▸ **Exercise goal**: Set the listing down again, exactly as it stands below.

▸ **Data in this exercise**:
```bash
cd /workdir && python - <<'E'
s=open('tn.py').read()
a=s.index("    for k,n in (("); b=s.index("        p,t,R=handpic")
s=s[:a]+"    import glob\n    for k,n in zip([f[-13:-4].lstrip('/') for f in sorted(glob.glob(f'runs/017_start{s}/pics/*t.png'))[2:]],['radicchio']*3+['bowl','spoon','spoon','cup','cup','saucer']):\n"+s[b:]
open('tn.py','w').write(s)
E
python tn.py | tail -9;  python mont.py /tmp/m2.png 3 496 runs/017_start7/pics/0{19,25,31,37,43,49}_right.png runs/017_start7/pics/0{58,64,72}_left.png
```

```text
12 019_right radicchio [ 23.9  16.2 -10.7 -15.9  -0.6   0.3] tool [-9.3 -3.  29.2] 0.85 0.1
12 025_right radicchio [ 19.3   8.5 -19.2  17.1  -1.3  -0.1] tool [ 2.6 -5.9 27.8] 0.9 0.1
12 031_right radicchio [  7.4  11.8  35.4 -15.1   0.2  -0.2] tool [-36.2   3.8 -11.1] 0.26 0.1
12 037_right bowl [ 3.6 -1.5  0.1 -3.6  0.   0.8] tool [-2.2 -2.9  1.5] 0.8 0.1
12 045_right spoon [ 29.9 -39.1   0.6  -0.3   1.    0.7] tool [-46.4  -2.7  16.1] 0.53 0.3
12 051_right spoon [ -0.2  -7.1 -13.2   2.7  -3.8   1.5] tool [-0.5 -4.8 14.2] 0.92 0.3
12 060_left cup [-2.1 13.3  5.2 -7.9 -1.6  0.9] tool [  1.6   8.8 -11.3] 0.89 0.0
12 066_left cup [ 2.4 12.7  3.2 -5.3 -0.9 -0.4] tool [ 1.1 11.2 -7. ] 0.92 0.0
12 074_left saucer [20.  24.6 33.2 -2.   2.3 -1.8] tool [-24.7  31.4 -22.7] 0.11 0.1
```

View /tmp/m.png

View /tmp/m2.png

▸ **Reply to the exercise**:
```bash
cd /workdir && python - <<'E'
s=open('tn.py').read()
a=s.index("    for k,n in (("); b=s.index("        p,t,R=handpic")
s=s[:a]+"    import glob\n    for k,n in zip([f[-13:-4].lstrip('/') for f in sorted(glob.glob(f'runs/017_start{s}/pics/*t.png'))[2:]],['radicchio']*3+['bowl','spoon','spoon','cup','cup','saucer']):\n"+s[b:]
open('tn.py','w').write(s)
E
python tn.py | tail -9;  python mont.py /tmp/m2.png 3 496 runs/017_start7/pics/0{19,25,31,37,43,49}_right.png runs/017_start7/pics/0{58,64,72}_left.png
```

```text
12 019_right radicchio [ 23.9  16.2 -10.7 -15.9  -0.6   0.3] tool [-9.3 -3.  29.2] 0.85 0.1
12 025_right radicchio [ 19.3   8.5 -19.2  17.1  -1.3  -0.1] tool [ 2.6 -5.9 27.8] 0.9 0.1
12 031_right radicchio [  7.4  11.8  35.4 -15.1   0.2  -0.2] tool [-36.2   3.8 -11.1] 0.26 0.1
12 037_right bowl [ 3.6 -1.5  0.1 -3.6  0.   0.8] tool [-2.2 -2.9  1.5] 0.8 0.1
12 045_right spoon [ 29.9 -39.1   0.6  -0.3   1.    0.7] tool [-46.4  -2.7  16.1] 0.53 0.3
12 051_right spoon [ -0.2  -7.1 -13.2   2.7  -3.8   1.5] tool [-0.5 -4.8 14.2] 0.92 0.3
12 060_left cup [-2.1 13.3  5.2 -7.9 -1.6  0.9] tool [  1.6   8.8 -11.3] 0.89 0.0
12 066_left cup [ 2.4 12.7  3.2 -5.3 -0.9 -0.4] tool [ 1.1 11.2 -7. ] 0.92 0.0
12 074_left saucer [20.  24.6 33.2 -2.   2.3 -1.8] tool [-24.7  31.4 -22.7] 0.11 0.1
```

View /tmp/m.png

View /tmp/m2.png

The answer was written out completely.